Abbiamo così già due strade: il “no” a ingiustizia, violenza, oppressione; e l’invito a non conformarsi alla mentalità del mondo. Chi vuole seguire Gesù percorre un cammino che passa attraverso l’esperienza del rifiuto, della contraddizione: “Se qualcuno vuol venire dietro di me, rinneghi se stesso, prenda la sua croce e mi segua”. Rinnegare è dire no all’egoismo che ci fa ragionare con il metro della convenienza e non con quello dell’affidamento totale. È il messaggio che ci viene, ad esempio, dai martiri, ricordava Francesco nel recente viaggio in Corea: spesso sperimentiamo “che la nostra fede viene messa alla prova dal mondo, e in moltissimi modi ci viene chiesto di scendere a compromessi sulla fede, di diluire le esigenze radicali del Vangelo e conformarci allo spirito del tempo”. Proprio in Corea un amico mi confidava di aver detto al Papa: chissà se avrei il coraggio di non calpestare il crocifisso come hanno fatto questi martiri coreani. Essi, dice Francesco a Seoul, “ci provocano a domandarci se vi sia qualcosa per cui saremmo disposti a morire”.

“In effetti, noi cristiani viviamo nel mondo, pienamente inseriti nella realtà sociale e culturale del nostro tempo, ed è giusto così; ma questo comporta il rischio che diventiamo ‘mondani’, il rischio che ‘il sale perda il sapore’, come direbbe Gesù”, afferma all’Angelus il Papa. Il rischio cioè di essere “cristiani annacquati” – cristiani “di pasticceria”, belle torte, disse il 4 ottobre 2013 ad Assisi – un cristiano che ha perso “la carica di novità che gli viene dal Signore e dallo Spirito Santo.

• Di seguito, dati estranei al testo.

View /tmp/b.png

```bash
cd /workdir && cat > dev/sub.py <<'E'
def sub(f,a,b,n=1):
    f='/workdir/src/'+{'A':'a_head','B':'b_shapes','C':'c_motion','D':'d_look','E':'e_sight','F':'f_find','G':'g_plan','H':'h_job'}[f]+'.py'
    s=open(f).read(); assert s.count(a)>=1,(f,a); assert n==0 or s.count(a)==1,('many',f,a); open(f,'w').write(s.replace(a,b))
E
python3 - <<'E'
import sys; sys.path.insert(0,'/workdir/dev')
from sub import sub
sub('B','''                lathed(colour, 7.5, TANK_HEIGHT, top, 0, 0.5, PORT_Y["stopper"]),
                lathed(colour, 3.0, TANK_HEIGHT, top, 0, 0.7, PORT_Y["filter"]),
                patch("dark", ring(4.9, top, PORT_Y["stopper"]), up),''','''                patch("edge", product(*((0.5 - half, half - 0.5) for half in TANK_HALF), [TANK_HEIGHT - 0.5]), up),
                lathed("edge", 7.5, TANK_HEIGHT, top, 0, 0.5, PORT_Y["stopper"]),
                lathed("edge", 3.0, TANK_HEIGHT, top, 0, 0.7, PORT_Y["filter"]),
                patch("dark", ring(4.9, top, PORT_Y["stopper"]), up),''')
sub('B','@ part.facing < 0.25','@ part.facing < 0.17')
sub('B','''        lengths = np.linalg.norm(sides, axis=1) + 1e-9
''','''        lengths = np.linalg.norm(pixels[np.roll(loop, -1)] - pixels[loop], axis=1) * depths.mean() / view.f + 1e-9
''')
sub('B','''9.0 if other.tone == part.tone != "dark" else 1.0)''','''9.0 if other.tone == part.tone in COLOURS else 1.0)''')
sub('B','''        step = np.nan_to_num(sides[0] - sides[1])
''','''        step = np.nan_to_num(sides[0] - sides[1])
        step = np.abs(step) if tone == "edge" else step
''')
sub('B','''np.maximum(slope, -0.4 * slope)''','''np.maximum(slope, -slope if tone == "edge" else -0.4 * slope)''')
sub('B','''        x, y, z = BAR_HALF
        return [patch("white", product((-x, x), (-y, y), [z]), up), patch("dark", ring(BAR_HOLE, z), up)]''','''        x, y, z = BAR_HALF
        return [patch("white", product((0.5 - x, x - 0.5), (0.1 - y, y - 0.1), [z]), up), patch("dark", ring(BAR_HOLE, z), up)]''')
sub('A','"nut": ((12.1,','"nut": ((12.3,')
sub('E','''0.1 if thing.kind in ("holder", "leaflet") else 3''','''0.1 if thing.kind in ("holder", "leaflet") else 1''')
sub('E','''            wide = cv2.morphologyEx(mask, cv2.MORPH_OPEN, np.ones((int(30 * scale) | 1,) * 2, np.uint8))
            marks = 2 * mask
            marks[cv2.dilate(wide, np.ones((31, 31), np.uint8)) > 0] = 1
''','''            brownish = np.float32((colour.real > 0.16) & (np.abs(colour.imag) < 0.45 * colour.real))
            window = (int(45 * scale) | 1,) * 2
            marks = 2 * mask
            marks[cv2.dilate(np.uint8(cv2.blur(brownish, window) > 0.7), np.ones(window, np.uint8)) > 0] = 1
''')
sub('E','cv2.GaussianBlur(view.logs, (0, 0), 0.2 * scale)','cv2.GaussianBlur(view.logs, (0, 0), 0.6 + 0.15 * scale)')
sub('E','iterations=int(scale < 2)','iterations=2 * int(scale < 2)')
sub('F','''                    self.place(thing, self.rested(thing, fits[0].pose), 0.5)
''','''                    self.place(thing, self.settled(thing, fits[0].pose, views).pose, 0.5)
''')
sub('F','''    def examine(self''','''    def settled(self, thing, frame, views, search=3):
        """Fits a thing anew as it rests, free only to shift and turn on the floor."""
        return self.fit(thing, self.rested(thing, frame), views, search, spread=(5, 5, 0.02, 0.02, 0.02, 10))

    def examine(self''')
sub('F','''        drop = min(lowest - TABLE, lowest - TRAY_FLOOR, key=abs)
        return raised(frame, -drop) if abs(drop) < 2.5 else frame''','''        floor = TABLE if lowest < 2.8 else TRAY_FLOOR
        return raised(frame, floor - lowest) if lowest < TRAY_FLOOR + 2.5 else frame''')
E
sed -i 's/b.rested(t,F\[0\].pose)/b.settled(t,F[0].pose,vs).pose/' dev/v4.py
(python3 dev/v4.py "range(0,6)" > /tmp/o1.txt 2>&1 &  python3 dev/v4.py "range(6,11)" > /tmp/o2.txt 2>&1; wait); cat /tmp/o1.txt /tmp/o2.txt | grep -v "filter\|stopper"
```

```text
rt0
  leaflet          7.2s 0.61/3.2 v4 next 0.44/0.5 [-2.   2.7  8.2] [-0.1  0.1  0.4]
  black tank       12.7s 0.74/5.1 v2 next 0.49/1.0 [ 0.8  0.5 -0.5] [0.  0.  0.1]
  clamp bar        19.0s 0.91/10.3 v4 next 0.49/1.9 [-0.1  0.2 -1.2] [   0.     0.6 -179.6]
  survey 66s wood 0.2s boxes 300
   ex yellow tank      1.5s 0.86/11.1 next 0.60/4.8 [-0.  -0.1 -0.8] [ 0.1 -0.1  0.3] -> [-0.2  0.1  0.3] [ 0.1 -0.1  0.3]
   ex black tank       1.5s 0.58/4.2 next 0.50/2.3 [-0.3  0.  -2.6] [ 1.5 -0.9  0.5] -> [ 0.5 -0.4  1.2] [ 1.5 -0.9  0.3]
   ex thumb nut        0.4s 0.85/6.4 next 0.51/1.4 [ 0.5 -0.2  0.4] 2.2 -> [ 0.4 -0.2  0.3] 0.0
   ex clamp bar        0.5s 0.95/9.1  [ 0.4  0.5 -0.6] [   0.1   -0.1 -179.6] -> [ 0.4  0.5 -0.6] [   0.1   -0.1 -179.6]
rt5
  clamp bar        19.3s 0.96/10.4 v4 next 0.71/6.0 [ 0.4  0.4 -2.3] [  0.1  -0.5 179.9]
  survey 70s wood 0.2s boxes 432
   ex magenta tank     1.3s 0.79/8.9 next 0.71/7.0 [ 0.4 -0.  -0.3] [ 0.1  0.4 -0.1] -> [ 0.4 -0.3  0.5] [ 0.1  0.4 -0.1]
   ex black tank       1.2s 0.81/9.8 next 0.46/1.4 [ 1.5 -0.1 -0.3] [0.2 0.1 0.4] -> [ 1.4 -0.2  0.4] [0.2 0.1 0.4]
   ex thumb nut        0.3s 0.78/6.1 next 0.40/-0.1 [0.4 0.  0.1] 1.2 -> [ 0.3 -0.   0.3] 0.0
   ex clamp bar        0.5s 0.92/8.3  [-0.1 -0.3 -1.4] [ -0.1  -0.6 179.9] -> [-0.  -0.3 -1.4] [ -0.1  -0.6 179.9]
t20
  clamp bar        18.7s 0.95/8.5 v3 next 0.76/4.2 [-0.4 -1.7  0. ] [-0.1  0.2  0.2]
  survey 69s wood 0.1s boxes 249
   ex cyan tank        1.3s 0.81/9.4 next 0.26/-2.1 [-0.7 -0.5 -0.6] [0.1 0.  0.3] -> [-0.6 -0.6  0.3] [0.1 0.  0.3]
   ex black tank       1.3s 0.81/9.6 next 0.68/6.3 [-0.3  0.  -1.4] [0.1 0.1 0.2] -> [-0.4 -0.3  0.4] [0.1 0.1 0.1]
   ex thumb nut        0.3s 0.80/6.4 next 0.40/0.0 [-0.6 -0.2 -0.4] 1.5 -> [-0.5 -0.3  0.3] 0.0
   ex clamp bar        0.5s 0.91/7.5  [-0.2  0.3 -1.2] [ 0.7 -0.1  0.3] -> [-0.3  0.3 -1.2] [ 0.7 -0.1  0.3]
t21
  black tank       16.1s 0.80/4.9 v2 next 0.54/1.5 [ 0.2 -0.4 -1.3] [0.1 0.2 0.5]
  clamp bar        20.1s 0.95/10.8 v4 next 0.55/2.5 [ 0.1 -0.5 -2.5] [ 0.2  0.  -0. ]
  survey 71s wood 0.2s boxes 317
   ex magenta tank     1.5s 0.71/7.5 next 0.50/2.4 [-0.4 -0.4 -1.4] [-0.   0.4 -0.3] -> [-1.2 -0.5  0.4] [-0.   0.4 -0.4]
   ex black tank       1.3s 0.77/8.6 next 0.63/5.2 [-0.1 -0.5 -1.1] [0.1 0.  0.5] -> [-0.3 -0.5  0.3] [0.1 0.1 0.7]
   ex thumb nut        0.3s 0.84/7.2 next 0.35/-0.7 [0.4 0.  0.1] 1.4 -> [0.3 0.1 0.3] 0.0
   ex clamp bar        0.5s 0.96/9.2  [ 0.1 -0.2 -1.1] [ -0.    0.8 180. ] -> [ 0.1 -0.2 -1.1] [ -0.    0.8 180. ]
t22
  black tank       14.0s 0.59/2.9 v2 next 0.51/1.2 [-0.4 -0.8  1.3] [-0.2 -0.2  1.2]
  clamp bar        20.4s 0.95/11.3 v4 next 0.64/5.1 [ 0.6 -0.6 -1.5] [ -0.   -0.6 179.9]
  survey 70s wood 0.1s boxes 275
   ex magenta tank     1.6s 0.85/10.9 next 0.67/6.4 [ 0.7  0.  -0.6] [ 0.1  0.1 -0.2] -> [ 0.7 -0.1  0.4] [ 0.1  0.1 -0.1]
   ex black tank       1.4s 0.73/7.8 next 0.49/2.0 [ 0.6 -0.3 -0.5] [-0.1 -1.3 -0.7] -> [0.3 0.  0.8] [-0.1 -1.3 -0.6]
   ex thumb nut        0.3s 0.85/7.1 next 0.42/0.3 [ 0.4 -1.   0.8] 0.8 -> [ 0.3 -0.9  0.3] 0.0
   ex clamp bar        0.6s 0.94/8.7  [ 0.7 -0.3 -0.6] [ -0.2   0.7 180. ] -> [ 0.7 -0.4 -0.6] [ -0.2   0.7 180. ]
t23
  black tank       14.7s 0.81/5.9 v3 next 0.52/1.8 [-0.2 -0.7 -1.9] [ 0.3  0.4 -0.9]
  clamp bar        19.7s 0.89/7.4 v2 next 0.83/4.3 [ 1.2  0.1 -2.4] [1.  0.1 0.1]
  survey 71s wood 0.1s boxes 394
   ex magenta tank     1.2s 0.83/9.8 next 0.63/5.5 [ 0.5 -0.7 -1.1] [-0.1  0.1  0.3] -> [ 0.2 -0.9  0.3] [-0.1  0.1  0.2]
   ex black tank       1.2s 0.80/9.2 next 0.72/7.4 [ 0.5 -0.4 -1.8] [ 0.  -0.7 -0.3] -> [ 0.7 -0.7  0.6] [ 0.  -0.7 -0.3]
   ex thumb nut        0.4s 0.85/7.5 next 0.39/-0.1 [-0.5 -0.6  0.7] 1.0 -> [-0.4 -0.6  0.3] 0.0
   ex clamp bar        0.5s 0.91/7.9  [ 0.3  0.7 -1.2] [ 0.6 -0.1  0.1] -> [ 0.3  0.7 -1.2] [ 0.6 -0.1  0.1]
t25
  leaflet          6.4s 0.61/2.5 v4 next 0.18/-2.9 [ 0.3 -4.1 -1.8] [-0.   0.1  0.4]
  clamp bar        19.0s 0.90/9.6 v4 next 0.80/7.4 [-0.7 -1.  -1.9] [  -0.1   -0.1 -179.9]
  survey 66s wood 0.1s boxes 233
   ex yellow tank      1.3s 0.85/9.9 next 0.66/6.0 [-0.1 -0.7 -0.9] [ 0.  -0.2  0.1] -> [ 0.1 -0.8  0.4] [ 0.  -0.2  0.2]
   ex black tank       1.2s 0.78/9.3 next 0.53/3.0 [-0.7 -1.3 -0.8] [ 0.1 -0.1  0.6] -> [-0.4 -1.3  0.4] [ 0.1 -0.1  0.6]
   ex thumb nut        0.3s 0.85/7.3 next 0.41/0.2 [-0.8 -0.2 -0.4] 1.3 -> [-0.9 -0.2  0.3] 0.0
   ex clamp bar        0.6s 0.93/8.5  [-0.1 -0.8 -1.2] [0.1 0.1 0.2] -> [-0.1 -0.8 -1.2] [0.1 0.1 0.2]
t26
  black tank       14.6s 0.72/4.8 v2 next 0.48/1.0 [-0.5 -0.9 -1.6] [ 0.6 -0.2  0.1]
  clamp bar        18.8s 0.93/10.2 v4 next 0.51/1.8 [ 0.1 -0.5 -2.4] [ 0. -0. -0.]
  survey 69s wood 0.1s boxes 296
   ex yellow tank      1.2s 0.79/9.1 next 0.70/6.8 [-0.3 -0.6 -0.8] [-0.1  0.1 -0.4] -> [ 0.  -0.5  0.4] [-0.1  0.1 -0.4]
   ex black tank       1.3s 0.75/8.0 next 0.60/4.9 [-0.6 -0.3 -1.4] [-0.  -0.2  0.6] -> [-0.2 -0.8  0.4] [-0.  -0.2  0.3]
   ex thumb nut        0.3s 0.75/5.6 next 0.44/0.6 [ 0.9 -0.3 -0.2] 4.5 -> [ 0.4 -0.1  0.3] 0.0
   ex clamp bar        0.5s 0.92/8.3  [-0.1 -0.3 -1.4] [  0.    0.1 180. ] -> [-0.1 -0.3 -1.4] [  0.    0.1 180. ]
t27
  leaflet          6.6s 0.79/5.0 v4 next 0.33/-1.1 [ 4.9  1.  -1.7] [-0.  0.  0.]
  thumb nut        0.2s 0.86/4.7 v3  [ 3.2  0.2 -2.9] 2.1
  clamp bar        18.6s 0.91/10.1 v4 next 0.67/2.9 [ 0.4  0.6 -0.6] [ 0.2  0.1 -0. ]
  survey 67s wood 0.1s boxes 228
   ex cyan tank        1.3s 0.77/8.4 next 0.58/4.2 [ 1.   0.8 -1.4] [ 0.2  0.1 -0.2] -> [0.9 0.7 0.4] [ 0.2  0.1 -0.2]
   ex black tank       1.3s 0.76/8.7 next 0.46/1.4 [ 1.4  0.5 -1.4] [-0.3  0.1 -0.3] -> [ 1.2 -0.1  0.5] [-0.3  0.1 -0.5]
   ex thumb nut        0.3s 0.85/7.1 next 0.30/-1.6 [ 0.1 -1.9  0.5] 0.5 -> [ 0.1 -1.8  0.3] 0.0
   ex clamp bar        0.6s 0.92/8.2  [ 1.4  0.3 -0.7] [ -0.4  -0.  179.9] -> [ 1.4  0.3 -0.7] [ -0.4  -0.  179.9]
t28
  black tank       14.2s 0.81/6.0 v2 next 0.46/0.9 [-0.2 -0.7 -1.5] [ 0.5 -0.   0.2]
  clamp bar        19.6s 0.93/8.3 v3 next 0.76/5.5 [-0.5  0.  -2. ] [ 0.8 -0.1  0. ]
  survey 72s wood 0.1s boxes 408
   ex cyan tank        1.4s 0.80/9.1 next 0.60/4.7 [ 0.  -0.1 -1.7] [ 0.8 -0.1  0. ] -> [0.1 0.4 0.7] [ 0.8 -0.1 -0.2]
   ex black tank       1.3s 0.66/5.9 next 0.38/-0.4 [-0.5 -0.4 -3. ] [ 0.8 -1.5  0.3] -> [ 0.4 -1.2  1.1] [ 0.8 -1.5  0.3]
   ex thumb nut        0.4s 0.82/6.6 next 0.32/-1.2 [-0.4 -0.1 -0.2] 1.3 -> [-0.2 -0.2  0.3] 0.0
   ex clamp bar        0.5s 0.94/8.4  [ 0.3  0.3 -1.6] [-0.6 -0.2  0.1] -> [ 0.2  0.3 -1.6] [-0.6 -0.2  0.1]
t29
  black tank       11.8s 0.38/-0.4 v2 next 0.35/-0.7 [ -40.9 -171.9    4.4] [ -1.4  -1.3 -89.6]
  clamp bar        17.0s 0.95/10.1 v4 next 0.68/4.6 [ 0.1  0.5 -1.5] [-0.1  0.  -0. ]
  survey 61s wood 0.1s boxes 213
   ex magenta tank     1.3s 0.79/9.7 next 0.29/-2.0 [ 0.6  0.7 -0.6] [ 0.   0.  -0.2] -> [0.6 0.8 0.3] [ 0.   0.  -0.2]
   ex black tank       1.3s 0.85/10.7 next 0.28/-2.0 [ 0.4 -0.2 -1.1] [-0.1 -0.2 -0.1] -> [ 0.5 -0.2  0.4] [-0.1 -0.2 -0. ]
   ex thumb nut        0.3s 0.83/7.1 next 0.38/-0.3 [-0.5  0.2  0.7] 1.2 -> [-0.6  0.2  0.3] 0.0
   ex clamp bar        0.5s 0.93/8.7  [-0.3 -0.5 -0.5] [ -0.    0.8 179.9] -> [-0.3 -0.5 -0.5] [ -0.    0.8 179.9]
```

Invece dovrebbe essere il contrario: quando nei cristiani rimane viva la forza del Vangelo, essa può trasformare ‘i criteri di giudizio, i valori determinanti, i punti d’interesse, le linee di pensiero, le fonti ispiratrici e i modelli di vita’”.

Seguire Gesù significa, dunque, avere la capacità di un cambiamento, una conversione di prospettive. In Matteo leggiamo le parole di Gesù sulla sua sofferenza, morte e resurrezione a Gerusalemme e la risposta di Pietro: “Questo non ti accadrà mai”. Ecco il contrasto tra Gesù, che si affida totalmente al Padre, e Pietro – “senza accorgersene fa la parte di satana, il tentatore”, dice Francesco – che risponde secondo la logica degli uomini; per lui è impensabile che Cristo possa fare una fine così ignobile.

La prospettiva del Signore non coniuga verbi quali perdere, rinunciare, ma salvare, trovare, vivere. Papa Francesco, all’Angelus, ripete il suo no a “cristiani annacquati, che sembrano vino allungato, e non si sa se sono cristiani o mondani, come il vino allungato non si sa se è vino o acqua”. È triste, dice il Papa, trovare cristiani “che non sono più il sale della terra”, che hanno perso il sapore del sale e “si sono consegnati allo spirito del mondo, cioè sono diventati mondani”. Rinnovarsi, dunque, attingendo linfa dal Vangelo; di qui l’invito, che ripete, a “portare sempre il Vangelo con voi: un piccolo Vangelo, in tasca, nella borsa, e leggerne durante il giorno un passo”. Vangelo, eucaristia e preghiera sono doni del Signore per “conformarci non al mondo ma a Cristo”. E seguirlo perdendo la propria vita, per ritrovarla. Perderla, afferma Francesco, nel senso di donarla, “offrirla per amore e nell’amore”, per riceverla “nuovamente purificata, liberata dall’egoismo e dall’ipoteca della morte, piena di eternità”. Come hanno fatto i martiri, ieri, ma anche oggi, in molte parti del mondo. La via di Dio non è di potere, ma di debolezza – lo scandalo della croce – una via che sceglie la povertà dell’uomo, il suo fallimento, la sua umiliazione, per trasformarli in luogo di vita, per redimerli attraverso la compassione, il perdono.